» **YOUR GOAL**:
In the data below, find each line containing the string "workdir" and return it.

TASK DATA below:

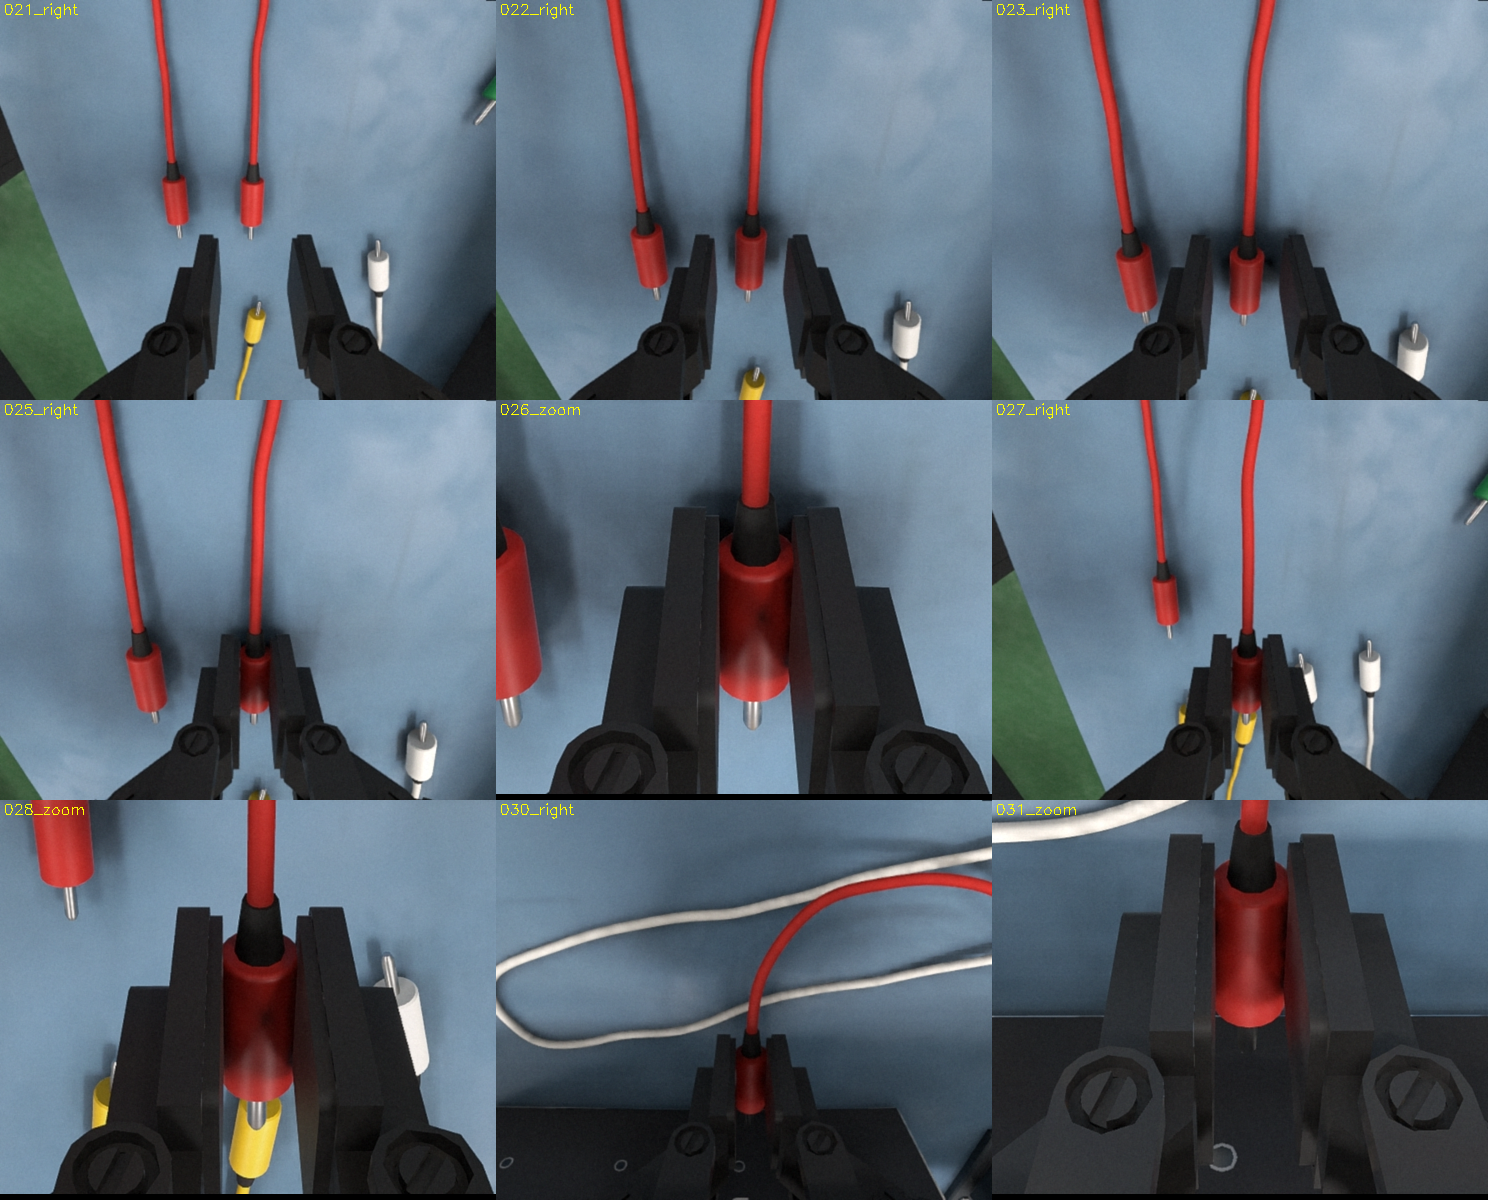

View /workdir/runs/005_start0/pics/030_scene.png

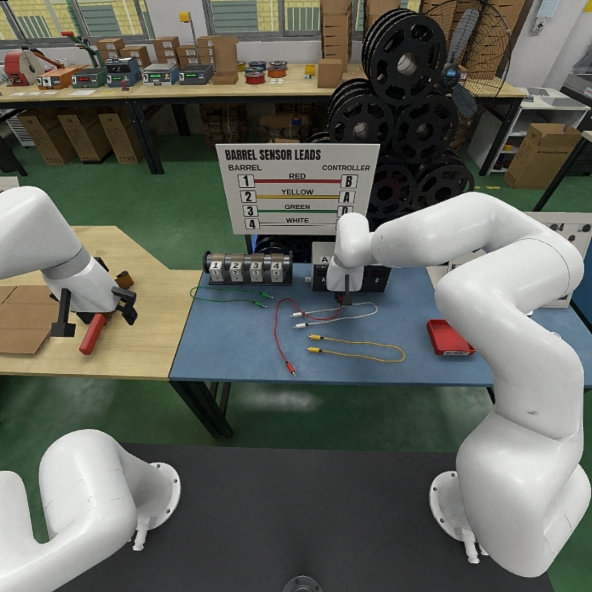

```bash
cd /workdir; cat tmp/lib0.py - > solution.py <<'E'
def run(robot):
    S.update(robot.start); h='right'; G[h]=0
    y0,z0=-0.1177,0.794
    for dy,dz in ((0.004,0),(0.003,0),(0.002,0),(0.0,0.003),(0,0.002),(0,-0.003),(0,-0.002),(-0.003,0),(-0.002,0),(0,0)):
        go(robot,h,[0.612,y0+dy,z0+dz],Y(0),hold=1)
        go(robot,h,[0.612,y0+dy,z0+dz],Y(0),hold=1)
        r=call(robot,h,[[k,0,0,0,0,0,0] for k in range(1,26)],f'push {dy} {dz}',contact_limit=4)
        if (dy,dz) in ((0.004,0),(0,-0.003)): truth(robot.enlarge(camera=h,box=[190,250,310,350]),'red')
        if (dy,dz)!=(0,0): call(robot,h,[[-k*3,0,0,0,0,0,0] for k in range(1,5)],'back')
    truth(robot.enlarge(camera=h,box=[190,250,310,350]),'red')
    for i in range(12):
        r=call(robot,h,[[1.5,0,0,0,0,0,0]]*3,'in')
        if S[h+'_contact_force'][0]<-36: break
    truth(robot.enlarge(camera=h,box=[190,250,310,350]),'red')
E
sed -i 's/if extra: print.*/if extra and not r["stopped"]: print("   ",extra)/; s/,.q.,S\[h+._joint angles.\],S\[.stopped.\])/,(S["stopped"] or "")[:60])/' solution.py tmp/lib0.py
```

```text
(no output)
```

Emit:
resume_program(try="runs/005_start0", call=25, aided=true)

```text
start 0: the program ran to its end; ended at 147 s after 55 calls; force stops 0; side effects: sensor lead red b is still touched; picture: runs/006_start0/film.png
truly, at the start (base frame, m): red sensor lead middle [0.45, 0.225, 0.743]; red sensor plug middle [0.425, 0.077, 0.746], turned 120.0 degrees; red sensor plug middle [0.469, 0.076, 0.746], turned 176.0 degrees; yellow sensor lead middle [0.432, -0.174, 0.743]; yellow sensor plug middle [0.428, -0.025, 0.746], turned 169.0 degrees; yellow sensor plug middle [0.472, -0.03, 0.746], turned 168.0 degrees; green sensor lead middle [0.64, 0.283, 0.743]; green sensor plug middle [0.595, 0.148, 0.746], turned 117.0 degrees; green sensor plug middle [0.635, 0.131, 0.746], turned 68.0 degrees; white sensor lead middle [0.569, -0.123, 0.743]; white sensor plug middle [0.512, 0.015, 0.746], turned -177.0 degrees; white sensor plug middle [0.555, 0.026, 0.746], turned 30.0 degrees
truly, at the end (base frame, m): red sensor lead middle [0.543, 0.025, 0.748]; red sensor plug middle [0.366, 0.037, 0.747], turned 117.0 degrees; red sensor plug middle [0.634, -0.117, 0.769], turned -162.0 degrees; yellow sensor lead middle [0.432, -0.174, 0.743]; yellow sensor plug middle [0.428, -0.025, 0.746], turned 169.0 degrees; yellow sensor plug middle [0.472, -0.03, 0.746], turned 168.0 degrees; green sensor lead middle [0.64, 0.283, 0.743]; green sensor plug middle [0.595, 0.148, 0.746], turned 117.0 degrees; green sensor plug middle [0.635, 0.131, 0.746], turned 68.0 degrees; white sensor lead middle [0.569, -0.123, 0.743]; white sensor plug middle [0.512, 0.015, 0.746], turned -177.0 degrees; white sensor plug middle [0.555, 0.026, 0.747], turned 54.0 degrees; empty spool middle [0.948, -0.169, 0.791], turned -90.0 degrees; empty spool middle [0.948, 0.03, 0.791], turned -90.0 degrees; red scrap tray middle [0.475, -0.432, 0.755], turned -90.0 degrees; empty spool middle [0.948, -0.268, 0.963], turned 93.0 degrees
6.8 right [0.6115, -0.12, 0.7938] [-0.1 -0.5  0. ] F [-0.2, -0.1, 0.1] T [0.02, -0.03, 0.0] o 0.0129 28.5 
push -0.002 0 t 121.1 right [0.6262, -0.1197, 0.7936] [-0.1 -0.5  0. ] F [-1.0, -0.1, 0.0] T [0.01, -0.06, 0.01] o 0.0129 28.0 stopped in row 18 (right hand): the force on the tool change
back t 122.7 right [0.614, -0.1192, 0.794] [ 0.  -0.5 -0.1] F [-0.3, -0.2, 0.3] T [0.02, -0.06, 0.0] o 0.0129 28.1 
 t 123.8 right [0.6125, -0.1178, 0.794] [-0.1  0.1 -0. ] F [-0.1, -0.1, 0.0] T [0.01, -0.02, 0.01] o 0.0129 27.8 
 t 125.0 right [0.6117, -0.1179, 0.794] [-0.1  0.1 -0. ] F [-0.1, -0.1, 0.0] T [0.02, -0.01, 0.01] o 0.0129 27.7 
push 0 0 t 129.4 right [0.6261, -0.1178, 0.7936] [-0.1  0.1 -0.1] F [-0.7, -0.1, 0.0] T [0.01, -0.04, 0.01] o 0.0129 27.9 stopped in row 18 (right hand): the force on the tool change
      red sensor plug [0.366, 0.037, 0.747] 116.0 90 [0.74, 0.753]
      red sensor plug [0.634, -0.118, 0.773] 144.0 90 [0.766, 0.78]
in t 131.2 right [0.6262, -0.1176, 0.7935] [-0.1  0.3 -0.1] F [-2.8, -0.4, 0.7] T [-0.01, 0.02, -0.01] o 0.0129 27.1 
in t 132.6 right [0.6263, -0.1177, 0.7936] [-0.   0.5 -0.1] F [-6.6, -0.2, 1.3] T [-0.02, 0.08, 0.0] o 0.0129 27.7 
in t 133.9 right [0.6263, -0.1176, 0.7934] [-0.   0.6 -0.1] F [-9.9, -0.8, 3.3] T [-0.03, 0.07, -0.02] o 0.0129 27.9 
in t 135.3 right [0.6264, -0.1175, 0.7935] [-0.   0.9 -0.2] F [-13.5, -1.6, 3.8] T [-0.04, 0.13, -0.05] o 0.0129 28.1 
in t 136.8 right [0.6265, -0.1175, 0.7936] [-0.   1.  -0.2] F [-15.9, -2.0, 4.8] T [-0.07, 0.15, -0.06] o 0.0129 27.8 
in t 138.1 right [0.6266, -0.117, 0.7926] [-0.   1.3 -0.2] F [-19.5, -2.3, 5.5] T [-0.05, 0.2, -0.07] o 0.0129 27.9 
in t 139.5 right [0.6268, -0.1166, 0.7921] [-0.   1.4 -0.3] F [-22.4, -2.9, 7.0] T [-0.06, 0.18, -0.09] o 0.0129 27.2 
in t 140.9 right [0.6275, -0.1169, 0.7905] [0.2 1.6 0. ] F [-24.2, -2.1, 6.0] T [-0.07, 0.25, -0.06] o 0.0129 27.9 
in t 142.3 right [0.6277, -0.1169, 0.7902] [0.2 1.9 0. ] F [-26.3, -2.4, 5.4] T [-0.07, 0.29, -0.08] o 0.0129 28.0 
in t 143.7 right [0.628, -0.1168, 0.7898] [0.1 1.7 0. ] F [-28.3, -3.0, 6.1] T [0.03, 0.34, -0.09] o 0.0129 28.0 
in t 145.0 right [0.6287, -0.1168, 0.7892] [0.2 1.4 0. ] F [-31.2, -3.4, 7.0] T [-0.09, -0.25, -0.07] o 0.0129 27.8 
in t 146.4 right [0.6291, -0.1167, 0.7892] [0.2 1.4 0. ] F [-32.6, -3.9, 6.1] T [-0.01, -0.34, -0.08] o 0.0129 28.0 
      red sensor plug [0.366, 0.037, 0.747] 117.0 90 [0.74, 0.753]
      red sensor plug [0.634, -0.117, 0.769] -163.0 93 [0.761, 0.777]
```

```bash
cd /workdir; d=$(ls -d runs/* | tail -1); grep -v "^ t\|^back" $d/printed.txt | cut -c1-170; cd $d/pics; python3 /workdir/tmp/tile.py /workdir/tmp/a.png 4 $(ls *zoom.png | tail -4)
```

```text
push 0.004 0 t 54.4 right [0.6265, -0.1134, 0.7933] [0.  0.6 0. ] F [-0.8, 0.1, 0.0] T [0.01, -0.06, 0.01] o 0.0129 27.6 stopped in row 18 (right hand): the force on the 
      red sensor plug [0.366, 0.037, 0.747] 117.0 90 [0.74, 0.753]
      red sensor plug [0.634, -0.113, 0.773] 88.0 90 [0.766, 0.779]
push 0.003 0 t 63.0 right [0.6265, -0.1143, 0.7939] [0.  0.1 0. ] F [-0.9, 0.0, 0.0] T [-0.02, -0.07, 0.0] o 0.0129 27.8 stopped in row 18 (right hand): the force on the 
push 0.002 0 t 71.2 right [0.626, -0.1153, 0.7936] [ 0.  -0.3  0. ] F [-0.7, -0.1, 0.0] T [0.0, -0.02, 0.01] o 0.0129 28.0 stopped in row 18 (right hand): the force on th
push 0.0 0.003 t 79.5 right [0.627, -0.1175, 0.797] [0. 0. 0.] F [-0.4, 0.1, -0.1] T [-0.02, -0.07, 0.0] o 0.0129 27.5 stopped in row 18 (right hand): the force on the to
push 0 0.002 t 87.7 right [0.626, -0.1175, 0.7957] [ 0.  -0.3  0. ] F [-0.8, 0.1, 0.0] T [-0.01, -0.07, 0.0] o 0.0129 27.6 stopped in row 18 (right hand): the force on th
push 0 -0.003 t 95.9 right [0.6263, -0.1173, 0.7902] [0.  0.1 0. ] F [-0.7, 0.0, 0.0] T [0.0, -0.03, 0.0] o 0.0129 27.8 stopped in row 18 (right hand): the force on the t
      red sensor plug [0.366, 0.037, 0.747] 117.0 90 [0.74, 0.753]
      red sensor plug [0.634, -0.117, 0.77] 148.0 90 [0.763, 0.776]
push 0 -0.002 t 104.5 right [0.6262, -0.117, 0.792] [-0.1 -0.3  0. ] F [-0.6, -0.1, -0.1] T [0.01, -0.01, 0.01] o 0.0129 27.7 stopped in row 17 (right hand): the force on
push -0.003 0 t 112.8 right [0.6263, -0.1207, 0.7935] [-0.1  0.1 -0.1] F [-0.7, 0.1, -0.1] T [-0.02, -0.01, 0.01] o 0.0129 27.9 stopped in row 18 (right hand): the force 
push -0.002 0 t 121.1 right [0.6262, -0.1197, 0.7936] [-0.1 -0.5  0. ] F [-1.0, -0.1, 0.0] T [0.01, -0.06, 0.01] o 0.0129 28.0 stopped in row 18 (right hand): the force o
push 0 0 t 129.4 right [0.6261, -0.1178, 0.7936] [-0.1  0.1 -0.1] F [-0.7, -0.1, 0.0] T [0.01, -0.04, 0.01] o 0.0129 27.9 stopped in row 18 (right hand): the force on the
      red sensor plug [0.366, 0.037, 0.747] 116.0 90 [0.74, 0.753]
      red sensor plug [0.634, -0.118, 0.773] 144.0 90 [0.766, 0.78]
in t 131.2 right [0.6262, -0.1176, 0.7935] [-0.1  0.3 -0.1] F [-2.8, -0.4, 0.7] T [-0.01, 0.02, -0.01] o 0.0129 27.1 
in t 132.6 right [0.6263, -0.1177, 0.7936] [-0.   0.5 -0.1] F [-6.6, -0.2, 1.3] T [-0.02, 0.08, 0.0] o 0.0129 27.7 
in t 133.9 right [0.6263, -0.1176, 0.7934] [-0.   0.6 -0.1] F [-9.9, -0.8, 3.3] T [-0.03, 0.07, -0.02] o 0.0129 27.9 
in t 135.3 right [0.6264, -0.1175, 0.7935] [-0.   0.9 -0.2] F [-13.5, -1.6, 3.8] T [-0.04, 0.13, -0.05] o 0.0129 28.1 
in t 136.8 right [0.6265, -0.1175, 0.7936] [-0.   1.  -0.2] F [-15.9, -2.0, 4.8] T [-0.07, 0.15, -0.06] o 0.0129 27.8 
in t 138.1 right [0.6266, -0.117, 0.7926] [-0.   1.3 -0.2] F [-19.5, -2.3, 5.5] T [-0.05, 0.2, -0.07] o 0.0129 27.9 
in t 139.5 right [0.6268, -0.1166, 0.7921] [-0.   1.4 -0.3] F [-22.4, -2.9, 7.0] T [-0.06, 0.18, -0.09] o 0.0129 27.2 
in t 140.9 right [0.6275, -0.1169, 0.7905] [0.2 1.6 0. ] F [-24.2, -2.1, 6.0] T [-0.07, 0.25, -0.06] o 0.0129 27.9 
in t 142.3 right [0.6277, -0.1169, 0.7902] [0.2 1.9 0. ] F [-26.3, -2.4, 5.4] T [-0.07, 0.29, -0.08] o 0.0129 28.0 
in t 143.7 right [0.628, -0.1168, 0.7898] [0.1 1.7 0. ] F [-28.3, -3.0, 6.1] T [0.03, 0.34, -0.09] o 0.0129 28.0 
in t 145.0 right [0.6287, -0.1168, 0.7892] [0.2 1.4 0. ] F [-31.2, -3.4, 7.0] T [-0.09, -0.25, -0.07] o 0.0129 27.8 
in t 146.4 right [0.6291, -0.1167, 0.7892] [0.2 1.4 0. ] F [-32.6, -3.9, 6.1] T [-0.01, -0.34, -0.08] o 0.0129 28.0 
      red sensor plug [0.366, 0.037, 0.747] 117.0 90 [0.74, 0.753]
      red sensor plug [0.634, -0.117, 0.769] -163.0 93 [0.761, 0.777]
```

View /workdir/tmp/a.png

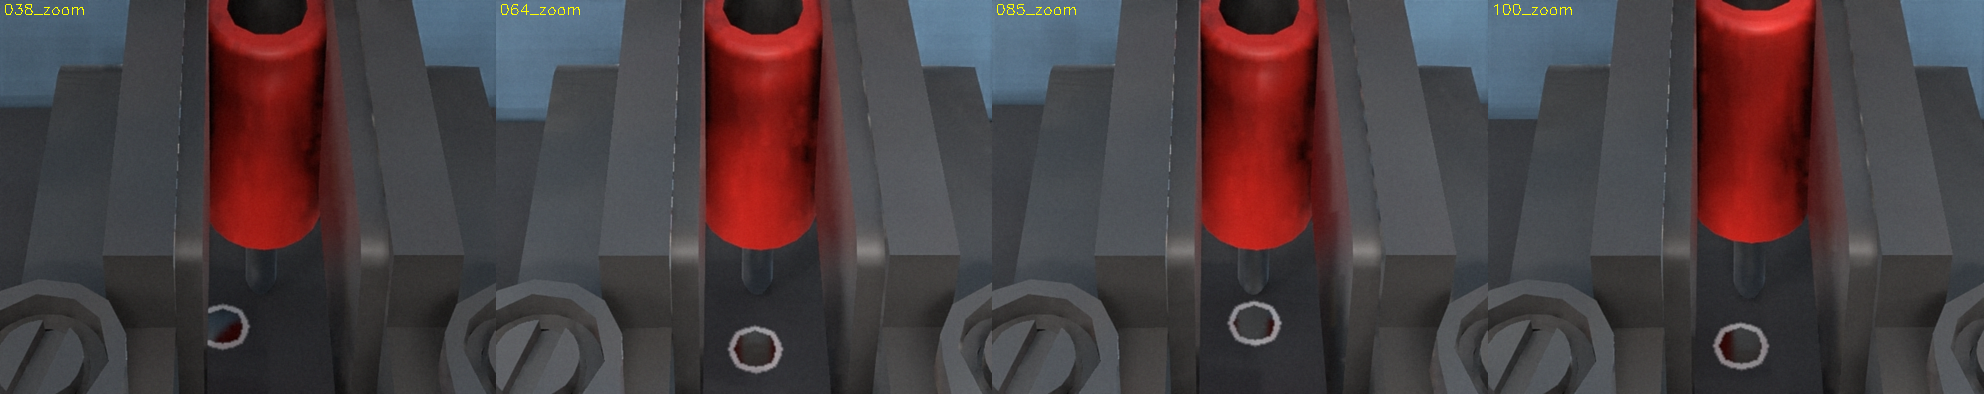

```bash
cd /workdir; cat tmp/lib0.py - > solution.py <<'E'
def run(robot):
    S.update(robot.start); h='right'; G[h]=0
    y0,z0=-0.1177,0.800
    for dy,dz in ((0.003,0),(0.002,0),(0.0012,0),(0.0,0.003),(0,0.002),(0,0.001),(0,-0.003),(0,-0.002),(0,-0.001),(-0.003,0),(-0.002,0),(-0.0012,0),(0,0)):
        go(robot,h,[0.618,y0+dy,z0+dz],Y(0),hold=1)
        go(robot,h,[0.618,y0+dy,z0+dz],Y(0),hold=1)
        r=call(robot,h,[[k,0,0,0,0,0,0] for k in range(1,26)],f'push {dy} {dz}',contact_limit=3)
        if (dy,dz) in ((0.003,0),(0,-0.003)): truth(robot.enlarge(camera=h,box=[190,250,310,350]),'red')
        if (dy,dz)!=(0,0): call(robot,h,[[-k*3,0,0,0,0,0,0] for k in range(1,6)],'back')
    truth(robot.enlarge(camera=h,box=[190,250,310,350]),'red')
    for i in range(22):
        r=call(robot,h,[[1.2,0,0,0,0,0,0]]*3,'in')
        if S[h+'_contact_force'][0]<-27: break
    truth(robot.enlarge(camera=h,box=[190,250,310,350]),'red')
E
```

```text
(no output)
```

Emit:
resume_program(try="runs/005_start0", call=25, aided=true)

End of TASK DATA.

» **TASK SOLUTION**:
View /workdir/runs/005_start0/pics/030_scene.png
cd /workdir; cat tmp/lib0.py - > solution.py <<'E'
cd /workdir; d=$(ls -d runs/* | tail -1); grep -v "^ t\|^back" $d/printed.txt | cut -c1-170; cd $d/pics; python3 /workdir/tmp/tile.py /workdir/tmp/a.png 4 $(ls *zoom.png | tail -4)
View /workdir/tmp/a.png
cd /workdir; cat tmp/lib0.py - > solution.py <<'E'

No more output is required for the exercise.